Bir diğer konu da hiç kuşku yok ki kitaptaki sesin ve ritmin anlama dönüşmesidir. Oğlan Çıkmazı’nı okuyanlar sesin ve ritmin şiirde karşılığının nasıl olabildiğini göreceklerdir. Kitaptaki imgesel dünya ritmin de yoldaşlığıyla kesintiye uğramayan bir sese karşılık gelir.

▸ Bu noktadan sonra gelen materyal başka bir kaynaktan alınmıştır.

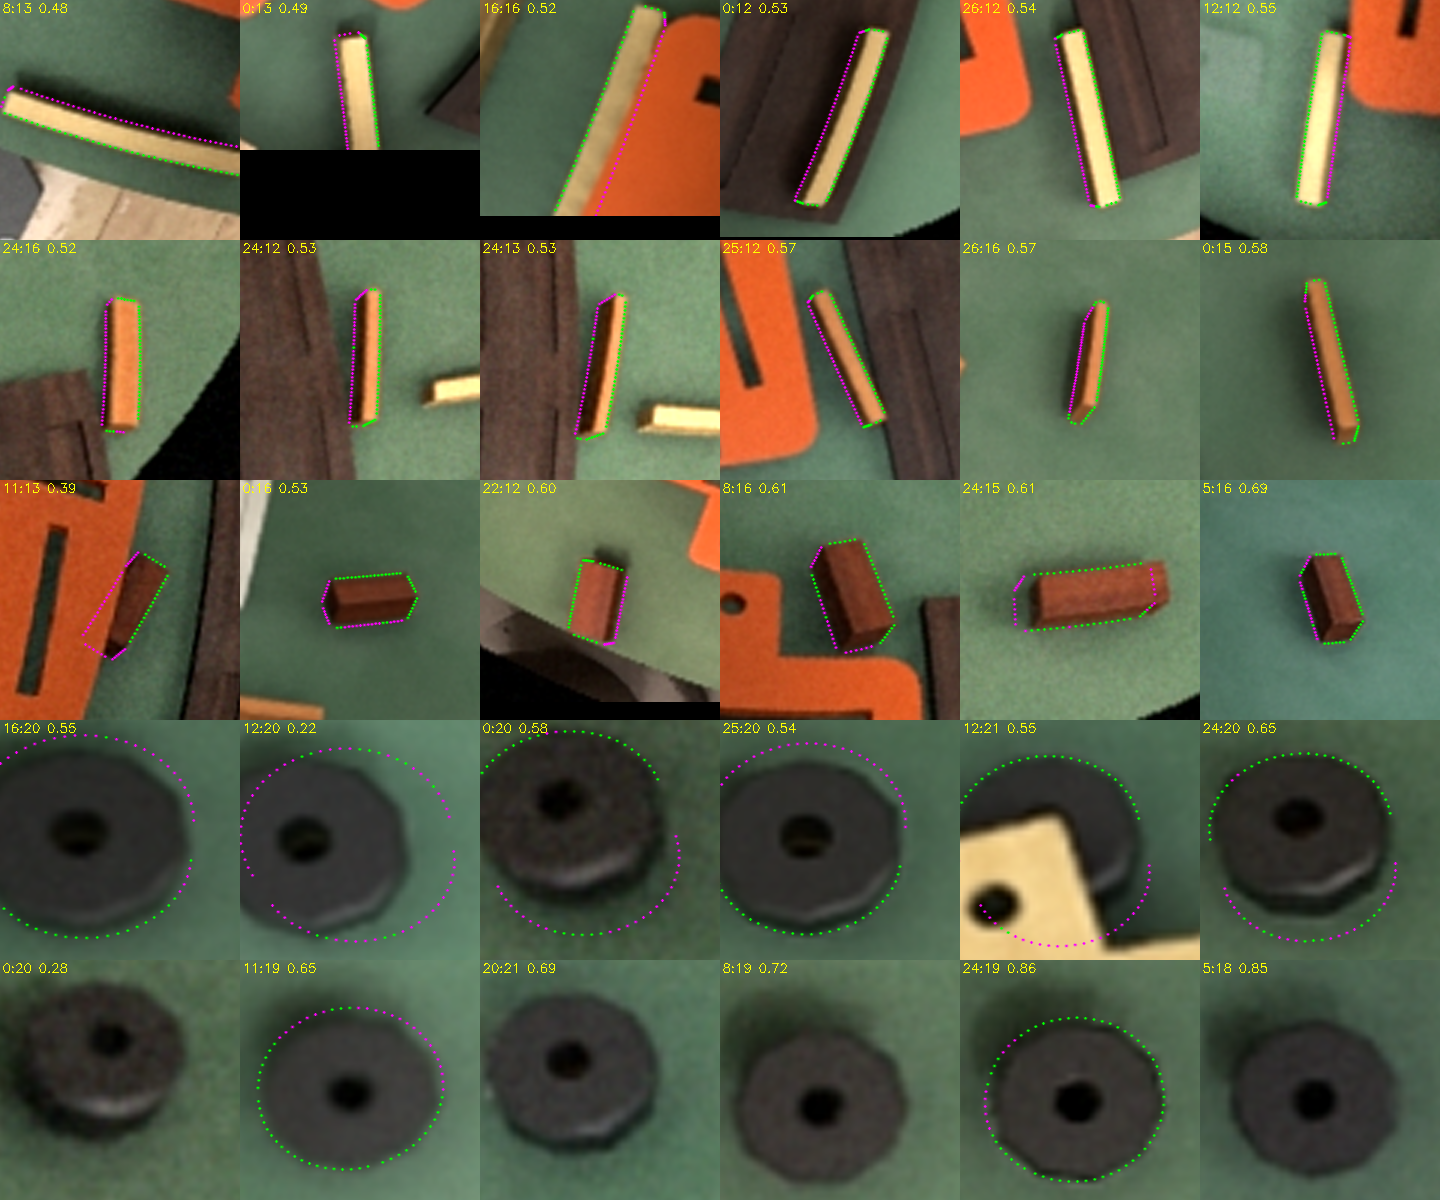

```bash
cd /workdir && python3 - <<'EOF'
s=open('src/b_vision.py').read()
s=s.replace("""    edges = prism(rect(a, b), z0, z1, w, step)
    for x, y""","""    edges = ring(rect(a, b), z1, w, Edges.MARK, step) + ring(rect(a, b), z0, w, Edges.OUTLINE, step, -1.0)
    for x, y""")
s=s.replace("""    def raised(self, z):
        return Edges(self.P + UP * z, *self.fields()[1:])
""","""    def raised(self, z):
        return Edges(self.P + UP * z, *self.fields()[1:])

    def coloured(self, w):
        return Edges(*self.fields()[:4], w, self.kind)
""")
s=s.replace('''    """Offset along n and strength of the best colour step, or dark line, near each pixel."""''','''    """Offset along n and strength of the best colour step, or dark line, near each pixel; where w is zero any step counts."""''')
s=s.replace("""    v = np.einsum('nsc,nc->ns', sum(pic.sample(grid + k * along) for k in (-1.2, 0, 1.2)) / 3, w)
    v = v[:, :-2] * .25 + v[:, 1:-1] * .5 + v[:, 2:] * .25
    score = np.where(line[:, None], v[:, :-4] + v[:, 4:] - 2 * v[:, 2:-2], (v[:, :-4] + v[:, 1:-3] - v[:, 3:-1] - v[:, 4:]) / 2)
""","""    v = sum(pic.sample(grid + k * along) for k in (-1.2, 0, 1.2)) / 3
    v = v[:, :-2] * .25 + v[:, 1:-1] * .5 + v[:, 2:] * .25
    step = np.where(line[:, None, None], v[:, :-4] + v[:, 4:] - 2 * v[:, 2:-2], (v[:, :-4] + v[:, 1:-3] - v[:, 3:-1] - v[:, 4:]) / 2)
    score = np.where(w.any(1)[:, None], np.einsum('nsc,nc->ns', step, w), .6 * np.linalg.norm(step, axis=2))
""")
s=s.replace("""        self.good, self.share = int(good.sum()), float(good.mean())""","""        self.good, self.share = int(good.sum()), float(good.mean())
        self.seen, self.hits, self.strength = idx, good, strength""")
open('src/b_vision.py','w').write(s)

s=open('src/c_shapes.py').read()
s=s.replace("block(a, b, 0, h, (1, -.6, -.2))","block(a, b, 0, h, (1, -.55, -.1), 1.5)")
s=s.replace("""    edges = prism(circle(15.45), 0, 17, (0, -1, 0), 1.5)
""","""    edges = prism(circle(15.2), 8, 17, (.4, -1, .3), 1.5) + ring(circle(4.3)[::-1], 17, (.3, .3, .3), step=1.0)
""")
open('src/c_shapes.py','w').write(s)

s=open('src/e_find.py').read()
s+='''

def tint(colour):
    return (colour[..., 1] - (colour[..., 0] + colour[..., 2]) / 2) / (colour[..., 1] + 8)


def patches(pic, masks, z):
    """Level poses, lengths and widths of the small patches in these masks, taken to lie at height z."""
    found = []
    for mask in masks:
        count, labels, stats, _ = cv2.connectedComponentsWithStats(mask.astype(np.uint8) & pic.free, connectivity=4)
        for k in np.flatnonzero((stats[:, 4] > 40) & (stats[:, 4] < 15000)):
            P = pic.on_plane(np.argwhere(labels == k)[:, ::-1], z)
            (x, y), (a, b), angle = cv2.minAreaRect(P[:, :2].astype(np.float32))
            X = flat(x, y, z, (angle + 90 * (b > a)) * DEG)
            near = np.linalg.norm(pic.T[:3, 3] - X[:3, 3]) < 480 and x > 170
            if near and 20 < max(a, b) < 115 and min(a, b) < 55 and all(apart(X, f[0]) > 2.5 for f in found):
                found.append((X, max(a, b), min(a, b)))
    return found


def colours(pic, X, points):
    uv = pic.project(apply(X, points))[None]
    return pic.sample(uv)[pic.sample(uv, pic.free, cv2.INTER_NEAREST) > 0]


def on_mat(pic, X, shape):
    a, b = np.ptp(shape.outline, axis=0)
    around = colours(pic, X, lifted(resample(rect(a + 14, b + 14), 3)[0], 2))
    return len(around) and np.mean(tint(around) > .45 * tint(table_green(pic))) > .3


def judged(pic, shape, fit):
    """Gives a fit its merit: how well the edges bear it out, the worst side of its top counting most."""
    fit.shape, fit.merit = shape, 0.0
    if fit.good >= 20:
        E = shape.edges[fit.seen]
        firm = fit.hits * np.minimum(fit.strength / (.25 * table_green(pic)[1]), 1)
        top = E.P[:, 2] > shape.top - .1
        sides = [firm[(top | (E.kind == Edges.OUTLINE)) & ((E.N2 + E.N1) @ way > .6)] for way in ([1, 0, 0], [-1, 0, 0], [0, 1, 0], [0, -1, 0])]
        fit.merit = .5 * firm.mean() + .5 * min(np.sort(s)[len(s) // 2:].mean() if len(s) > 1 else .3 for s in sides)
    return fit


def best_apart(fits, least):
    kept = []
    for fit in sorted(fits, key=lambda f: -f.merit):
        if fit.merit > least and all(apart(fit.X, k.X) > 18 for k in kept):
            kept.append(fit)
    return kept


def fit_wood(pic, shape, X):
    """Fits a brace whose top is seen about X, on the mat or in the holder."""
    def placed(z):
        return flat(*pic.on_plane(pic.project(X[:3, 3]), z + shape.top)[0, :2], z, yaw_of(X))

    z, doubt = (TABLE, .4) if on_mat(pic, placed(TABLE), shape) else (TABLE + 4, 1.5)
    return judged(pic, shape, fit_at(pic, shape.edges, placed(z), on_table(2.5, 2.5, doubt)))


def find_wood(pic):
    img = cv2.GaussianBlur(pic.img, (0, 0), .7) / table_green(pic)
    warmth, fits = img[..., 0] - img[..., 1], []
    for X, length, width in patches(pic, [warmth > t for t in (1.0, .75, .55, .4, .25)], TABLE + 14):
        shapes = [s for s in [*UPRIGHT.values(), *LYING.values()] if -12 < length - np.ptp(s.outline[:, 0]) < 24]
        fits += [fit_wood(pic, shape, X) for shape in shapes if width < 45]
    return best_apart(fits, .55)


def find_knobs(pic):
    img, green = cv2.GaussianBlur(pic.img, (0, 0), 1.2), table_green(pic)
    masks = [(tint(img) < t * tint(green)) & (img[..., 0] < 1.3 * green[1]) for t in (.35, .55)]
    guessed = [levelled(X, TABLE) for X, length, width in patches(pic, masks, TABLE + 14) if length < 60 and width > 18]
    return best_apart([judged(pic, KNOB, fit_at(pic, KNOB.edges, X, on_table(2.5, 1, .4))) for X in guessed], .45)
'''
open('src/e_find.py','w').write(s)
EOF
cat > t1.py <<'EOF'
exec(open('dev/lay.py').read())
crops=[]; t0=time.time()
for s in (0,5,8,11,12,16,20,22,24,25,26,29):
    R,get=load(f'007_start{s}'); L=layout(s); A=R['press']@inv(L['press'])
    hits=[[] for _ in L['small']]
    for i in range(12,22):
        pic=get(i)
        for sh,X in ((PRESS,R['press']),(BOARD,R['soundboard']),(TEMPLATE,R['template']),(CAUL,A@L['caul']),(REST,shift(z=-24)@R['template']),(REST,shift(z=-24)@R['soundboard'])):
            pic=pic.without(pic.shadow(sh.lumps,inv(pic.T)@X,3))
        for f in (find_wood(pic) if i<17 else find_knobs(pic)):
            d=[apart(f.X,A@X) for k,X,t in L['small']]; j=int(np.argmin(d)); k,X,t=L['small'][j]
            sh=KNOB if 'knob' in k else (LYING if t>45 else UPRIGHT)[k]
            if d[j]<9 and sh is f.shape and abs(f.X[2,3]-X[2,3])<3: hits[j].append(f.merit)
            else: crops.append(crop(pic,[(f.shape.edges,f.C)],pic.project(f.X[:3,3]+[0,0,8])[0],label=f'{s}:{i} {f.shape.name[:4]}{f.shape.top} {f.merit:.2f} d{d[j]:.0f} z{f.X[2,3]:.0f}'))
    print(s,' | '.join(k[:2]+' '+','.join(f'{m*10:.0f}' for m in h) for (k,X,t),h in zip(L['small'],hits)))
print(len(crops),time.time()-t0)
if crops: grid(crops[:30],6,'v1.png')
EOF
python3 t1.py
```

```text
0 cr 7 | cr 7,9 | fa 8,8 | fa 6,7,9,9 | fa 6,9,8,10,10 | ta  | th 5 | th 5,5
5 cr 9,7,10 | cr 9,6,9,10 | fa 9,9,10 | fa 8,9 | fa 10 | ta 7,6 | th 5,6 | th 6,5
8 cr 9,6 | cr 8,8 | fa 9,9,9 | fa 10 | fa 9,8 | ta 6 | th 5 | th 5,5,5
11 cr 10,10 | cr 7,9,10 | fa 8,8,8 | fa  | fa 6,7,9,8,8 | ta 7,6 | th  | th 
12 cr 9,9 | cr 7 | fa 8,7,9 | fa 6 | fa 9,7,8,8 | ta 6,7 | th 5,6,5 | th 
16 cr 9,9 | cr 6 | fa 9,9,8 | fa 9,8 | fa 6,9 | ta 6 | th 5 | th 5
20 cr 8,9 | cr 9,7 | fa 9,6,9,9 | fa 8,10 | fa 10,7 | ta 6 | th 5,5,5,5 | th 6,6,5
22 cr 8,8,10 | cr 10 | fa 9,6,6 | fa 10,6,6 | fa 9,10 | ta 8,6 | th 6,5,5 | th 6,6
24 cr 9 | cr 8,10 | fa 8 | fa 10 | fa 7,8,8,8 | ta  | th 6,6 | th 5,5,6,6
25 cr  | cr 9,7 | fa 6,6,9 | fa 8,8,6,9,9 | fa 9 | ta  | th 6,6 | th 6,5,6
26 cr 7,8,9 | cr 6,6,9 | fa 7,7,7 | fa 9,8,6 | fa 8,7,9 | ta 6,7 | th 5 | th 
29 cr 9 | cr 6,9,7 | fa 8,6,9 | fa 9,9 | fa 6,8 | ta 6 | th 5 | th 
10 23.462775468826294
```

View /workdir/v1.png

Her ne kadar şiirdeki ses, ritim, müzikalite sözcüklerle, sözcüklerin konumlandırılmasıyla sağlansa da Oğlan Çıkmazı’nda bu durum çoğunlukla anlam ile sağlanmaya çalışılıyor. Öyküde ve romanda sıkça denk geldiğimiz çatışma mekanizması, Oğlan Çıkmazı’nda ritmi sağlamak için kullanılıyor ve bir gerilim yaratmaya çalışılıyor bununla. Örnek verdiğimiz kısımların devamında ise bu gerilimi biraz daha üst safhaya çıkaran bir dizeyle karşılıyor okurlar: “sorarım derimdeki bu tat anlaşılmak için değilse ne” sf.17

Gerilimi ve ritmi anlam bakımından devam ettiren bir diğer nokta da personanın saklandığı yerin güzel olduğu söylendiği kısım. Öyle ki saklandığı yerden kaçtığı takdirde, yani göründüğü zaman işler hiç istediği gibi gitmeyecek izlenimi söz konusu: “kınında güzel her şey” sf.18
Oğlan Çıkmazı iyi bir kitap. En başta da değindiğim gibi lirik anlatımcı ya da lirik benci örneğine ve şiirde ses, ritim, müzikalite nasıl olur, nasıl becerilire iyi bir örnek.